Николаенко оглядел Зонненброка и Штирлица из-под толстых стекол очков, свалившихся на бугристый конец большого носа. Глаза Николаенко показались Штирлицу бездонно голубыми островками донского неба, такими же чистыми и стремительными.
- Отвечаю, - продолжал Николаенко торжествующе. - Поскольку у птиц пение присуще лишь самцам и является симптомом полового чувства, у мужчин музыкальный гений - в этом я согласен с Мечниковым - составляет вторичный половой признак, вроде усов и бороды.
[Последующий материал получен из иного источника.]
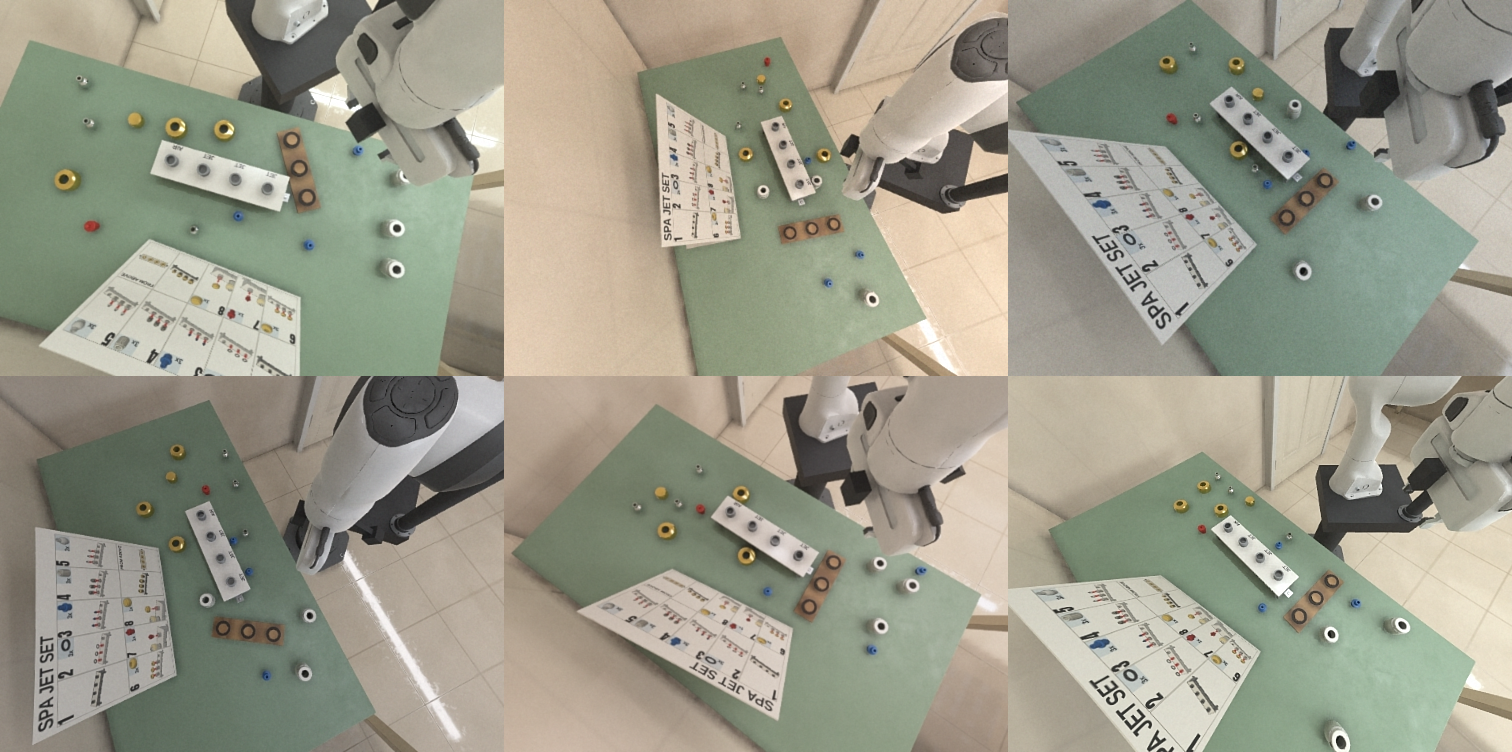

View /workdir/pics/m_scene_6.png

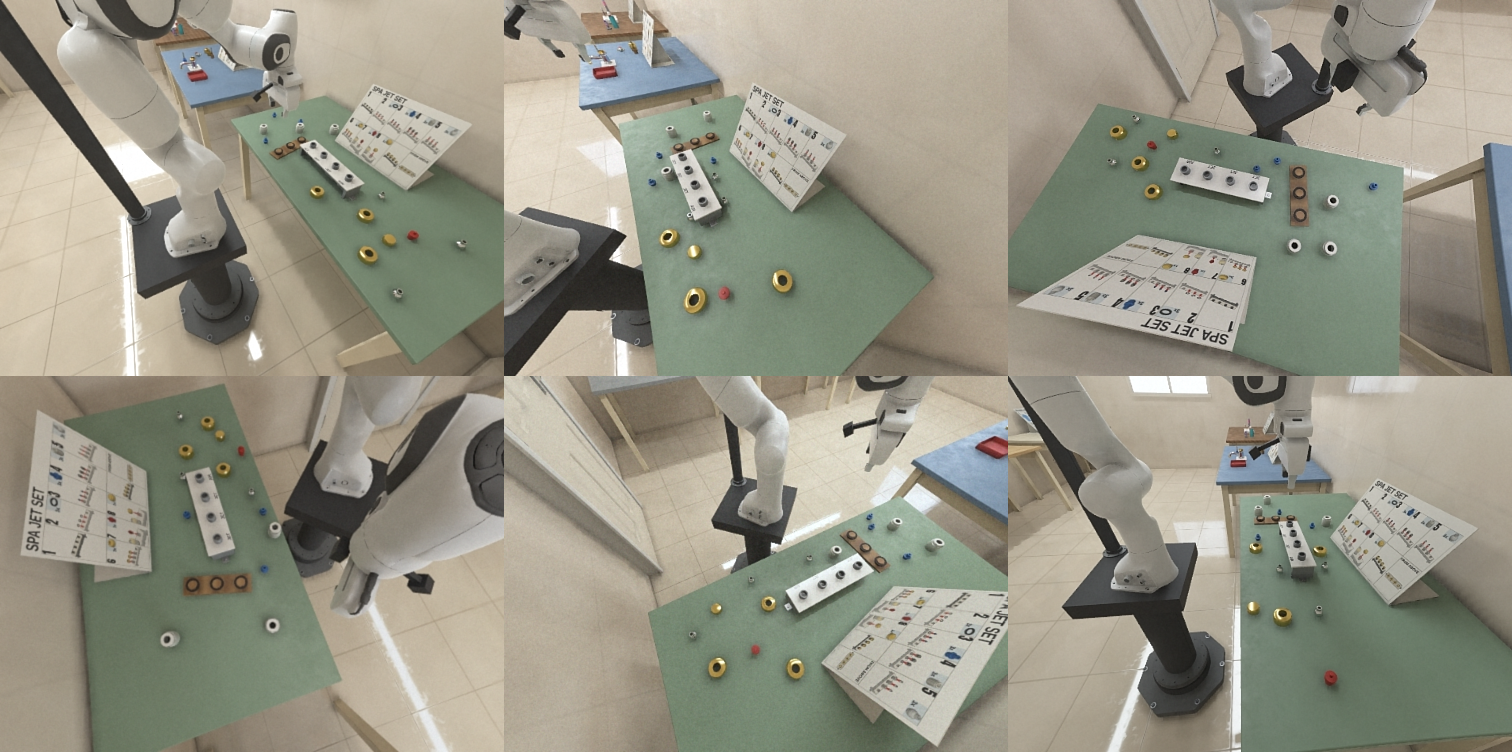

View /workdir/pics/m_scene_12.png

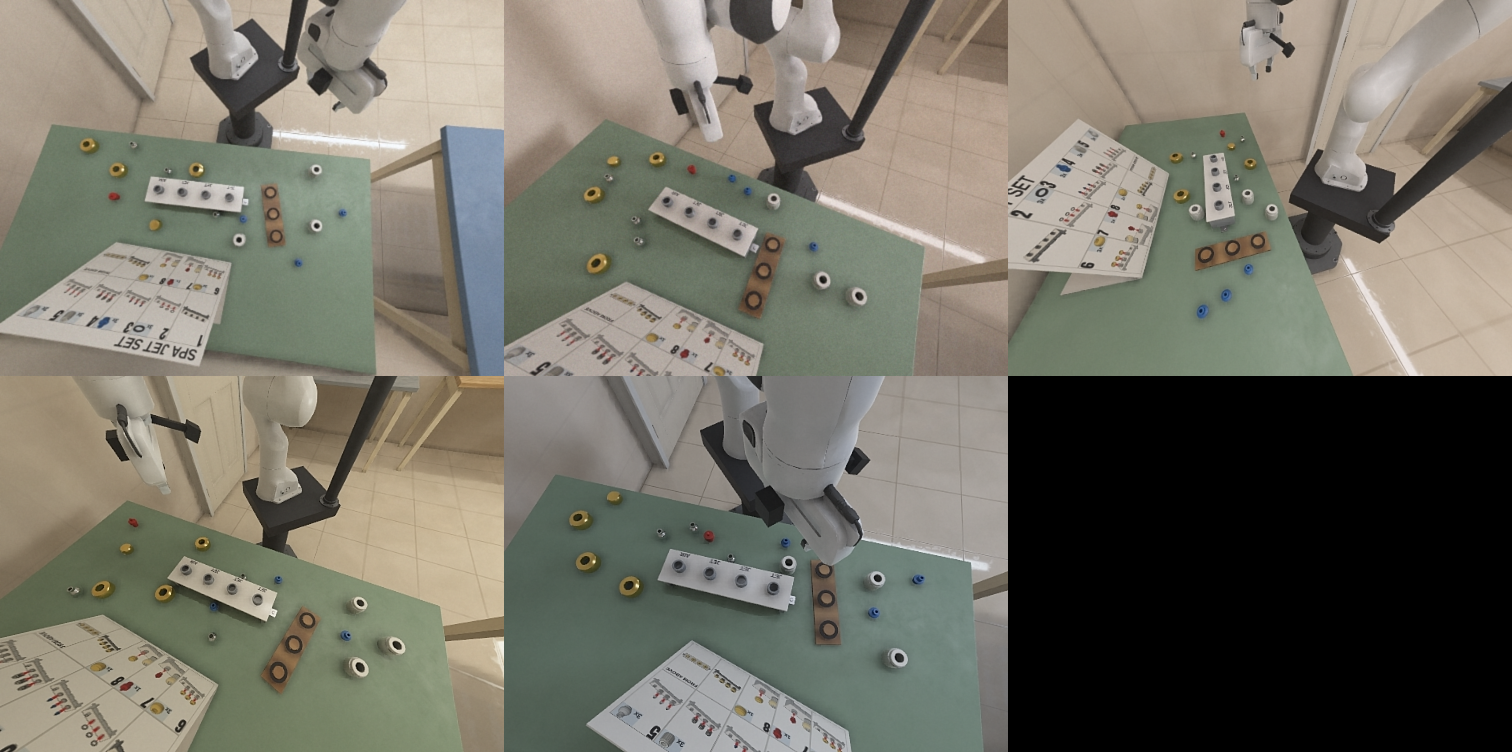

Но если музыкальный дар прямо связан с половой психикой, то отчего же нам отвергать эту гипотезу в приложении к литературе, живописи, политике, наконец?!
- При чем здесь политика? - насупился Зонненброк. - Законы политики питаются иными посылами.
- Ну?! - удивился Николаенко. - А, по-вашему, литератор - это не политик? В его голове рождаются кабинеты министров, он выдвигает своих вождей, он дает миру идеи, которые приводят к социальным катаклизмам, он милует или убивает людей - своих героев, вызванных из небытия силой его духа, - он выжимает у вас реакцию сострадания, интереса, ненависти, и вы говорите, что он не политик?! А Бетховен - не политик? Вагнер? Или Глинка? Чайковский? Скрябин? Они больше, чем политики, они провозвестники чувственной идеи нации!
"Если бы сейчас Зонненброк сказал, что лишь фюрер - единственный провозвестник чувственной национальной идеи, - подумал Штирлиц, - разговор со стариком можно было бы считать оконченным. Но Зонненброк вещает то, что ему предписано партийным долгом, лишь тем, в ком не заинтересован. Где осталась хоть капля интереса, он сдерживается".
Умение слушать - редкостное умение. Как правило, люди склонны слушать себя, даже когда говорит собеседник, "пропуская" его мысли и доводы через себя.
Штирлиц научился слушать не вдруг и не сразу. Лишь уверовав в то, что каждый человек - это новый, неведомый мир, который предстоит ему открыть, он приучил себя к тому, чтобы слушать непредубежденно и лишь потом, по прошествии времени, выносить окончательное суждение.
Поэтому сейчас, слушая Николаенко, он не торопился считать его слова навязчивым бредом маньяка: "поспешать с промедлением" было вторым качеством Штирлица, которое много раз помогало ему прийти к оптимальному решению после разбора всех возможных вероятий.